Luc: That’s the way that our films are made - that when we see something the spectator feels there are some things that they cannot see. There’s always something hidden. There’s always a concrete reason for them to say that whatever you see, you can’t see everything there is. For instance Amidou’s funeral (in //La Promesse//). That’s the way the world is. A buried body, some kind of guilty secret, a feeling of shame. It’s true it’s something that reoccurs.
But these ‘gestures’, as the Dardennes might call them, communicate something far more complex. When burying their secrets, the Dardenne’s characters always do it bare-handed, with no ceremony, reaching straight down and digging into the bare earth - depositing their secrets like a cat guiltily burying its own shit.
This symbolism is shadowed by a mis-en-scene which includes the earth, the grass, the semi-urban landscape of verges, bridges and underpasses, as dramatic scenery. On these margins, moral, social, physical, the Dardennes attempt to balance with dignity - like Rosetta fishing in the city river with a bottle. Somehow, this intuitive sympathy for the sensual experience of their characters seems to transmit the very cold, the smell of grass and smoke, the touch of water or earth – to an extent unparalleled by their contemporaries in social realism.
The Dardennes repeatedly use not just the same actors (most obviously Olivier Gourmet and Jeremie Renier), but the same crew (including DP Alain Marcoen and Editor Marie-Hélène Dozo), who form part of what they happily term their ‘family’.
JP?: We can really talk to them. Which means, we’re not there to protect our own image. We’re there to bring characters to life. Characters that didn’t exist before we started shooting.
This ethos of familial loyalty is of course most obvious in the relationship between Jean-Pierre and Luc themselves. Surely they must have their artistic differences?
JP: No, otherwise we mustn’t work together.
Luc: We can criticise each other. If one of us takes a decision with an actor, we try it the other way round, and the other one agrees. It’s quite rare for one of us to say something and for the other to say ‘no’. We shoot facing one way, the other way, facing sideways, faster, slower. It’s not that one thinks one should do faster or slower, we think we should try different ways. The shoot lasts 25 minutes, so we know we can cut it, and keep one or two minutes. We don’t know how the film will be when we put it all together.
We wander out from the Dardenne’s production offices, overlooking the broad Meuse River that carved the Industrial Valley and fed its factories. Jean-Pierre points out a bar: ‘If you go in, you go out to the morgue’, he says. Its patrons look something like those of an archetypal Southern US biker bar - massive, bearded, beered, and in a bad mood. Jean-Pierre talks of the depressing sight of young people on the cusp of Heroin addiction, and their quick descent away from life.
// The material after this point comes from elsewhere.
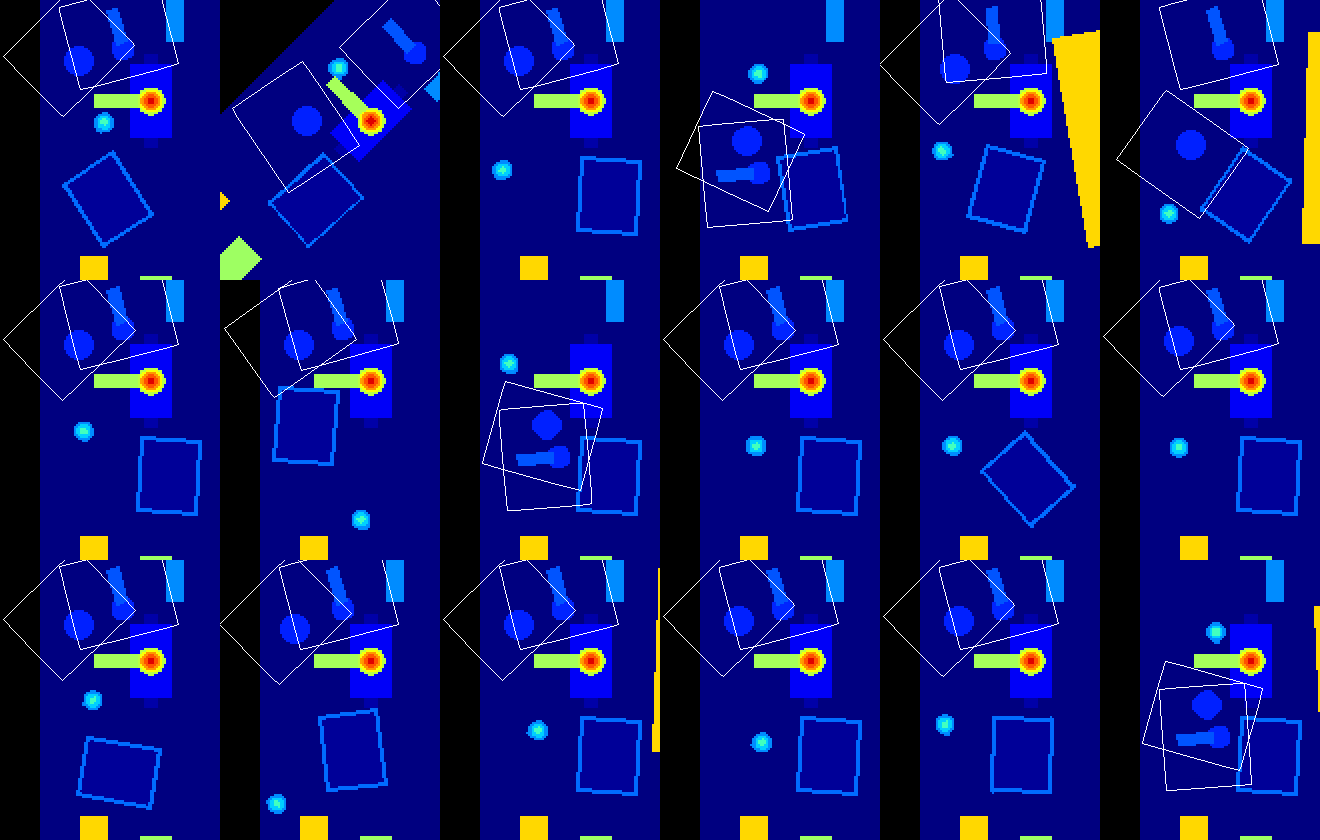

It’s a reminder, conscious or not, that for all the jocularity of the interview the Liege depicted in the films is for real, and their concern for it heartfelt.
At a more welcoming local bar we take some pictures but the brothers seem less comfortable than in the interview, relaxing more at the arrival of Arta Dubrovski who is casually lumescent in front of the camera. As we leave, and reach to pay the bill, the owner kindly offers the drinks on the house. ‘That doesn’t happen everywhere’ Jean-Pierre stresses. It undoubtedly doesn’t but it’s good to see that the brothers are not just the darlings of Cannes, but favoured sons of Liege.
LWLies: Your two Palme D’Or. What do they signify?
JP: Being recognised. Even if we know it was given by ten or eleven people and if it had happened to be another ten or eleven we wouldn’t have got it. It gave us the international recognition we wouldn’t have got without it.
Luc: It’s a good souvenir. Unfortunately they’re not made of real gold. There’s a lot of them. They’re not heavy. They’re plated.
LWLies: Where are they?
Luc: We buried them........a little joke.